Isso tudo vem, como aprendemos desde pequenos na escola, da Revolução Industrial, não é? Mas para essa tal de Revolução acontecer, o que aconteceu antes? Uma outra revolução dentro de nós mesmos. Pode ser que, naquele ponto, jamais imaginaríamos como as coisas estariam hoje em dia. E mesmo que soubéssemos, não mudaríamos de opinião e continuaríamos em frente, não acha? Essa competição toda parece que vem da falta de tempo. E a falta de tempo foi criada por nós. Como você disse: é tudo ilusório. Não adianta tomar uma posição, competir por algo que não é real. E a maioria luta por coisas que não são reais, nisso tenho certeza que você concorda comigo. Isso é muito cliché, todo mundo reclama e como você também já disse, estão todos conformados. Ou a palavra seria acomodados? Não importa, se mesmo nós que nos incomodamos com isso não sabemos como protestar... Como protestar contra nós mesmos e o que nós somos. A hipocrisia reina e o resto apodrece.

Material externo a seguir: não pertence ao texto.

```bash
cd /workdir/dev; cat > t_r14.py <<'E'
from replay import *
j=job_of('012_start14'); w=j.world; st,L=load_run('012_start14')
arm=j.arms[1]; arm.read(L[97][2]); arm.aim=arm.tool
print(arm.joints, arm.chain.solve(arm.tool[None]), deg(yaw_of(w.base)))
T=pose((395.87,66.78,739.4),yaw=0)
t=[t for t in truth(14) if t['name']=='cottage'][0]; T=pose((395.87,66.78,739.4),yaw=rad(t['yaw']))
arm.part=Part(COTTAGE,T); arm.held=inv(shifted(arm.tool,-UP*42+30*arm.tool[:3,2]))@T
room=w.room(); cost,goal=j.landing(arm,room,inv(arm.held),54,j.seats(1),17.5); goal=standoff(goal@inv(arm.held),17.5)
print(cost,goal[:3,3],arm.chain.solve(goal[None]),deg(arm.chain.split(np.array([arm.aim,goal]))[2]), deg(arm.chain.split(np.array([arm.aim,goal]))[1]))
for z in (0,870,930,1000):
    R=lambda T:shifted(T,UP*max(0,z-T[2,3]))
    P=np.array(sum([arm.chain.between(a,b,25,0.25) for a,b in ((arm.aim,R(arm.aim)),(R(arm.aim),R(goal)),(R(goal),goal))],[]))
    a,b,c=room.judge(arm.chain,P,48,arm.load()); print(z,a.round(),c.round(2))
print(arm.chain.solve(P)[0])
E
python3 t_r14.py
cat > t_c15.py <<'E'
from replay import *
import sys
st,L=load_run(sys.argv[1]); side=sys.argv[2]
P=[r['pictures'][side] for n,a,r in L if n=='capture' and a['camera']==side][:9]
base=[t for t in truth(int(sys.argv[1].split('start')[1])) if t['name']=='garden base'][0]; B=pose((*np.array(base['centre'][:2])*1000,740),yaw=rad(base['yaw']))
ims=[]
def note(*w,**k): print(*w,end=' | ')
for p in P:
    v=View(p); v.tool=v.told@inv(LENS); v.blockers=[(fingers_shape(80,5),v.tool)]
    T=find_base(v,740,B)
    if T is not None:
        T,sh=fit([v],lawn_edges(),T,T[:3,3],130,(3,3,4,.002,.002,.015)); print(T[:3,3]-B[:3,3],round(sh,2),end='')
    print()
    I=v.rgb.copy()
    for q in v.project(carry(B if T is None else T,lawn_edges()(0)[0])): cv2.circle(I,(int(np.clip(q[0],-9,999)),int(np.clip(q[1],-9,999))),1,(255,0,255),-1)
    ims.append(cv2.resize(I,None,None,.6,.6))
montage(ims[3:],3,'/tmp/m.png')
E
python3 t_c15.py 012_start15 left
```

Os lamentos nunca deixam de ter fundamentos.
Tudo o que tentamos externalizar passa a ser algo pertinente. Até as coisas que não conseguimos, que não percebemos, mas que estão ali, presentes na intrínseca realidade do nosso ser existem e lutam pra aparecer. Pra emergir desse rio de merda que as coisas estão hoje em dia. Quantas vezes a gente olha pro lado e pensa: essa pessoa está bem? E conclui que não. Olha pro outro e é a mesma coisa. Atrás, na frente, em todo lugar. Tudo está fora do lugar, não parece? Ou será que somos nós, que estamos deslocados no tempo e espaço? Tuas palavras são dramáticas por que a atmosfera que te cerca também é. Sua percepção é a sua realidade. E se tem alguém que eu posso dizer que pensa em muitas da mesma forma que eu é você. Assim como a metáfora que você criou outro dia para tentar me explicar sua sensação: a de um peixe que tenta aprender a andar de bicicleta.

Aonde está o problema? No peixe que não tem pernas para pedalar e entender a felicidade que ela pode trazer? Ou na bicicleta que não é adaptada ao peixe, não tem tecnologia suficiente?